Meist zeigt sich zudem auch ein Mangel aller B Vitamine. Fehlen dem Organismus Vitamine und Spurenelemente, sind weitere Erkrankungen und ein aus dem Gleichgewicht gebrachtes Immunsystem die Folge. Mit auch beachtlichen Folgen für das Gesundheitssystem. Ungeachtet dieser Tatsachen stehen darauf abgestimmte Serumbestimmungen und Substitution von Vitamin und Spurenelementen nicht auf dem Behandlungsplan und müssen von Betroffenen selbst initiiert und finanziert werden. 

Das Wissen über die Erkrankungen "akute- und chronische Pankreatitis" und ihrer Folgen ist in der Öffentlichkeit stark verzerrt, mangel- und fehlerhaft. Aufklärung ist daher dringend notwendig, da bewiesen ist, dass chronische Pankreatitiden ein erhöhtes Risiko für Pankreaskrebs mit sich bringen. 

Ein psychosoziales Angebot innerhalb des Behandlungsschemas fehlt. Erkrankte stehen mit ihren seelischen Befindlichkeiten und der Bewältigung der Erkrankung alleine auf weiter Flur. 

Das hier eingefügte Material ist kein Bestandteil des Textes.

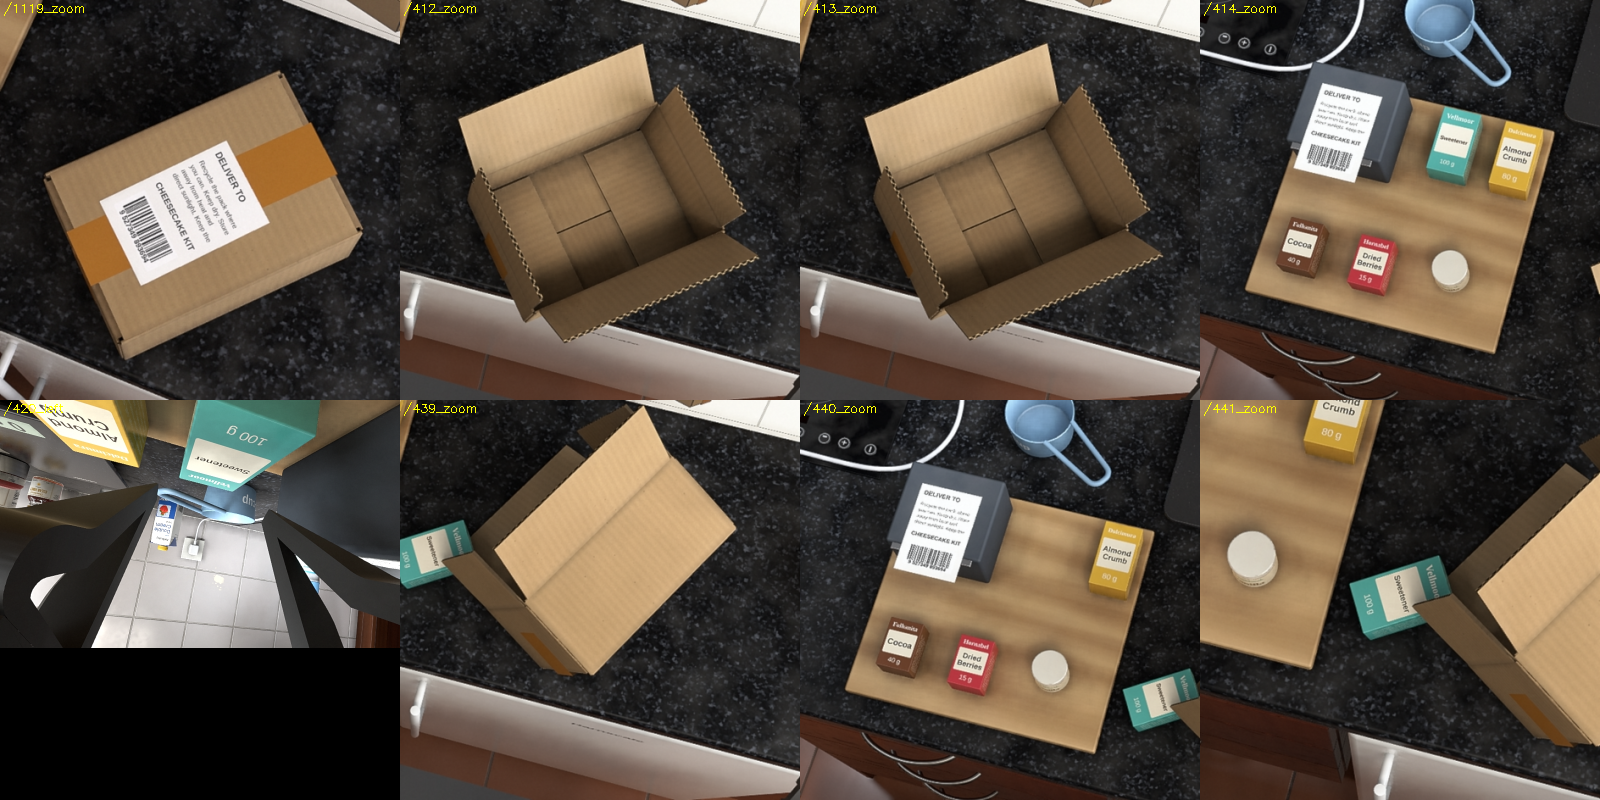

Institutionen des Gesundheitswesens und Ministerien reagieren auf Anträge zum Leidwesen Betroffener nach wie vor meist mit Unkenntnis und Unverständnis. Es kostet Betroffene, durch die Erkrankung ohnedies physisch und psychisch geschwächt, extrem viel Überzeugungskraft, nach meist viel zu langer Zeit vielleicht doch zu ihrem Recht zu kommen. 

Informationen über die Erkrankung im Internet und darüber hinaus finden meist nur als Nebenschauplatz im "Schatten" des dominanten Themas "Pankreas-Karzinom" statt. Beide Erkrankungen betreffen das gleiche Organ und sind doch grundunterschiedlich. Daher ist es wünschenswert und erforderlich, Informationen zur Erkrankung Pankreatitis gesellschaftlich und wissenschaftlich präsenter zu gestalten.